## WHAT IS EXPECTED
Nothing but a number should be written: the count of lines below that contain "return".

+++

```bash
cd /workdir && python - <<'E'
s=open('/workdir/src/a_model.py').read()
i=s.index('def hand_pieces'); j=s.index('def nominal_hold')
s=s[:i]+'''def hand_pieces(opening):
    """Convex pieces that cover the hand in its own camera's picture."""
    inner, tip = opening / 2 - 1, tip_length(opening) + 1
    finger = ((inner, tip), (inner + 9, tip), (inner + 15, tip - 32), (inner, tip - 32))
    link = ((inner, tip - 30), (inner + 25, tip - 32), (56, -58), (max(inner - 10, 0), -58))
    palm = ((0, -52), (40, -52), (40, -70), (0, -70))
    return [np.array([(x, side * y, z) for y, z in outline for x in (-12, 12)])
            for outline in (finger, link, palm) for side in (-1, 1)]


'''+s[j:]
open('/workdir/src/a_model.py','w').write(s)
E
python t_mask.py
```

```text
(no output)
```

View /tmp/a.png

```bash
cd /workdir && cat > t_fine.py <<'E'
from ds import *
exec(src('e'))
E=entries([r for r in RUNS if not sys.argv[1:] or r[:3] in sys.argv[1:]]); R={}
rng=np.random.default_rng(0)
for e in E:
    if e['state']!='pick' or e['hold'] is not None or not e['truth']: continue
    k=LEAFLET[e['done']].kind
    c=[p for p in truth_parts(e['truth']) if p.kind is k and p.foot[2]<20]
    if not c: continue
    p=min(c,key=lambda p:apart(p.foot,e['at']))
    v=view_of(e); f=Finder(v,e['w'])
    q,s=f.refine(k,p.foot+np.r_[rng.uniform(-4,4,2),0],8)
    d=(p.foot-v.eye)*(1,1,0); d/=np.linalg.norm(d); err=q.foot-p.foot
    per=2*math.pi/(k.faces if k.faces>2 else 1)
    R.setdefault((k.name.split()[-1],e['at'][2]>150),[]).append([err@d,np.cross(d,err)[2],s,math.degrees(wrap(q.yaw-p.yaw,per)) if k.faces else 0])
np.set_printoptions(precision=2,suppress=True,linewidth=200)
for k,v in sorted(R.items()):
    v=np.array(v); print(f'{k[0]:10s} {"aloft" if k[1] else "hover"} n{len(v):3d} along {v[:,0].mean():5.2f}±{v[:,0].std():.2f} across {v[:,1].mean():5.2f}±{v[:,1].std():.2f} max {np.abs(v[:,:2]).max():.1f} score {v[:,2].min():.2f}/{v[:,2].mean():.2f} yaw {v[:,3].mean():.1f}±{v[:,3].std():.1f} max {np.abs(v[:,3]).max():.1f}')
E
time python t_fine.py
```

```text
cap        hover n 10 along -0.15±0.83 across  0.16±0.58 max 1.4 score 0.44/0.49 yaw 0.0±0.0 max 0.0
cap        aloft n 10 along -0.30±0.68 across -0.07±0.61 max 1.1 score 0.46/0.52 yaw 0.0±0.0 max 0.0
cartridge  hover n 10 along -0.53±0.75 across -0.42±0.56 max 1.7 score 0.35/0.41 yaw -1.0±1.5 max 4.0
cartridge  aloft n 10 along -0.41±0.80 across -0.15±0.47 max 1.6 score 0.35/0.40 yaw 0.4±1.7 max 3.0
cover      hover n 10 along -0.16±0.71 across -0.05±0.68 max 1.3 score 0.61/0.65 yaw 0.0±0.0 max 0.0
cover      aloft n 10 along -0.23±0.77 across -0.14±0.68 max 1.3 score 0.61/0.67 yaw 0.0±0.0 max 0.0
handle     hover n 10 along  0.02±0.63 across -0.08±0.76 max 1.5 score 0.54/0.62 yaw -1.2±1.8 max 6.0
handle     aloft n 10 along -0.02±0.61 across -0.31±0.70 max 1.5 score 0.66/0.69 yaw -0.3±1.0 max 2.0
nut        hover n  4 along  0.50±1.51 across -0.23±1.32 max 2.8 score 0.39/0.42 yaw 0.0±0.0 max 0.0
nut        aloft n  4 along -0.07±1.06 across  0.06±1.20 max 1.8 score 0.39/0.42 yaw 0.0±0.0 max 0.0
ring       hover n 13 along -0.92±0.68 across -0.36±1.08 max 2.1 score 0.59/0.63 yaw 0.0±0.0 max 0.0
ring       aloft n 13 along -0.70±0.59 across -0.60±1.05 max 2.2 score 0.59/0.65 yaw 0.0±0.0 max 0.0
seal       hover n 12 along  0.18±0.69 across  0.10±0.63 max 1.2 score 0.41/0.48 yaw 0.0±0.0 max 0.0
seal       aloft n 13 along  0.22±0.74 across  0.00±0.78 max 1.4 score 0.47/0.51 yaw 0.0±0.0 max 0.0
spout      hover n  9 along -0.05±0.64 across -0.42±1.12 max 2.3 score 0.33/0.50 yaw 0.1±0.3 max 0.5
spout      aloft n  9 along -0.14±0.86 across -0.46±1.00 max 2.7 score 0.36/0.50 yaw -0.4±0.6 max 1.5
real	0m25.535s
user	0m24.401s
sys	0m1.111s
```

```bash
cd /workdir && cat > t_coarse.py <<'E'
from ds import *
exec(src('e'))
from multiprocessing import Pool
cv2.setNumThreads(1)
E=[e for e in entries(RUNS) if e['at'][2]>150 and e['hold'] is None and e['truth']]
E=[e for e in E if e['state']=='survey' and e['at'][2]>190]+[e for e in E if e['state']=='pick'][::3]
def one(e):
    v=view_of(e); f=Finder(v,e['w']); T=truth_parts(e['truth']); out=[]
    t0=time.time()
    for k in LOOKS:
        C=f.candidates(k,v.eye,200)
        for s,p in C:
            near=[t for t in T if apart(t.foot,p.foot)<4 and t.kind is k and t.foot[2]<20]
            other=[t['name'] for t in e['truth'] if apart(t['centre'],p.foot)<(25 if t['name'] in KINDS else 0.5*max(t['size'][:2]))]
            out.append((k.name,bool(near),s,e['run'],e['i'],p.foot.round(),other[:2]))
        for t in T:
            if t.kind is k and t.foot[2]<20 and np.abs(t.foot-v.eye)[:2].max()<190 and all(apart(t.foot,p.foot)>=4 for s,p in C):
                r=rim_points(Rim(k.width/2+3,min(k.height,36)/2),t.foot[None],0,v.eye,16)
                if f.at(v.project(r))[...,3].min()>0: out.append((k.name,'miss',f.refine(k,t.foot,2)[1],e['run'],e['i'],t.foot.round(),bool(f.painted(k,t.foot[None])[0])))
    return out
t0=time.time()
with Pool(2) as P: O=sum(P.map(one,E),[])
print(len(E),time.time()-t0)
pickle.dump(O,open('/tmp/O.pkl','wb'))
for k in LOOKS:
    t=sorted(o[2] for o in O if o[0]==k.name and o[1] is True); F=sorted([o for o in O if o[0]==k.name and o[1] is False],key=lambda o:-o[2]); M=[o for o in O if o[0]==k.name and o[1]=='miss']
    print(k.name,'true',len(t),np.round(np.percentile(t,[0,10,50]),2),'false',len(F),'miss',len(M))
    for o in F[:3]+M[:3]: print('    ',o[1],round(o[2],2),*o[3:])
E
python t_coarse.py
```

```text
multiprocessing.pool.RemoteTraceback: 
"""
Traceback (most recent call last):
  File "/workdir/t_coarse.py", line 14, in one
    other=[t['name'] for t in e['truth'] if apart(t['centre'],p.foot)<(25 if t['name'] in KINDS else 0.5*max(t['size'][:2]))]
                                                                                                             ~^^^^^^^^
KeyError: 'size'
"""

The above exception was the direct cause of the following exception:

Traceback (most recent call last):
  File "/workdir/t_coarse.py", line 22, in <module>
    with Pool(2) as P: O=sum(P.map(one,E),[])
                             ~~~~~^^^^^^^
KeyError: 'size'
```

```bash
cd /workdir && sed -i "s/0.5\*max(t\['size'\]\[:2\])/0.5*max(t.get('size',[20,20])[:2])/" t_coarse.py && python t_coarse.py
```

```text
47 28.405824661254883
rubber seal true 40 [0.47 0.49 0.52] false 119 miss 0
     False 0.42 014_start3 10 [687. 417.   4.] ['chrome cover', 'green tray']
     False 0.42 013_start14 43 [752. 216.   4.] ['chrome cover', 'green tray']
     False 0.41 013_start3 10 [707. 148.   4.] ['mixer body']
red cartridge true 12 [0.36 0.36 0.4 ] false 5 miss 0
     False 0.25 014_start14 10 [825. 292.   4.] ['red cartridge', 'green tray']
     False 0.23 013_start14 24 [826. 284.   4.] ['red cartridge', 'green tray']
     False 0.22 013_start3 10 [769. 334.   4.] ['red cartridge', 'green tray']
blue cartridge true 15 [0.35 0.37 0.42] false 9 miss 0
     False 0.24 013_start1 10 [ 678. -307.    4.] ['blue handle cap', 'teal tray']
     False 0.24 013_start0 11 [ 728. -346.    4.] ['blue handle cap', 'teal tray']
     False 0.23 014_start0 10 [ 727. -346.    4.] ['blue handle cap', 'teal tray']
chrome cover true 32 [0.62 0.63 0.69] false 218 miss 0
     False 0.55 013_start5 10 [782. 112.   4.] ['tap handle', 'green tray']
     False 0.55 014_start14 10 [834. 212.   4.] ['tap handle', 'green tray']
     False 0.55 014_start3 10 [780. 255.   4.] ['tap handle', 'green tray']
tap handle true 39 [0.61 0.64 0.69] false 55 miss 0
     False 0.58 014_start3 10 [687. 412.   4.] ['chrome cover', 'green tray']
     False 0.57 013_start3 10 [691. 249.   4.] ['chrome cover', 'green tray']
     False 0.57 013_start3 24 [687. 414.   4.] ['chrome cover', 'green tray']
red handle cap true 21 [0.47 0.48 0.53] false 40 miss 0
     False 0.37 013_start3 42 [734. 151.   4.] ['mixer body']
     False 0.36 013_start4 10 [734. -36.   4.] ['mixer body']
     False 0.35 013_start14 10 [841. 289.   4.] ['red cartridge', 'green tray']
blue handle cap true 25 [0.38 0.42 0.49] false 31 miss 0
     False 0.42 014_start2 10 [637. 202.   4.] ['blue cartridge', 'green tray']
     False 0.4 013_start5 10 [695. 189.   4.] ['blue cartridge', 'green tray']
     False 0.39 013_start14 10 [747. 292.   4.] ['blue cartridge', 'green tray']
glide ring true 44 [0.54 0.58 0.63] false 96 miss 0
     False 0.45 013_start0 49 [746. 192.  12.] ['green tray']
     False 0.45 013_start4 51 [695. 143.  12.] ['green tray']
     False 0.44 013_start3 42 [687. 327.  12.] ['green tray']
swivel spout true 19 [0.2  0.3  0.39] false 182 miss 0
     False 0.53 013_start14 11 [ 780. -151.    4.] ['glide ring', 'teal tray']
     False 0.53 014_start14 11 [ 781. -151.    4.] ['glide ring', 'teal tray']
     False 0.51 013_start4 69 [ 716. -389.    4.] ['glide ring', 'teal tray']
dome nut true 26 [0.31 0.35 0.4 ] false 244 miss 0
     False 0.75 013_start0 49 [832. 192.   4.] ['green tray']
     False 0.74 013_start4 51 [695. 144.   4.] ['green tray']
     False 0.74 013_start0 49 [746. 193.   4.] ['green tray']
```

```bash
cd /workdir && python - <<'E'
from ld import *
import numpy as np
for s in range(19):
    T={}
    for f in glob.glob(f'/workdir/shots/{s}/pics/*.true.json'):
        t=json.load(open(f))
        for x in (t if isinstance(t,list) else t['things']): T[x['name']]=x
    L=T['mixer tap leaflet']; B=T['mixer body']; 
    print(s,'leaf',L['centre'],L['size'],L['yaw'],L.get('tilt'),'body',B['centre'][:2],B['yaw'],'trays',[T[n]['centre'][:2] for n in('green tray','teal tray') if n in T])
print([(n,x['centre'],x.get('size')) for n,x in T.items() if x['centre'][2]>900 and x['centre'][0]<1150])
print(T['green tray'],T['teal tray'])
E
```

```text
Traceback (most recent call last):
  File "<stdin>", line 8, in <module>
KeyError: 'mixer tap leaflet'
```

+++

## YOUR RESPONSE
2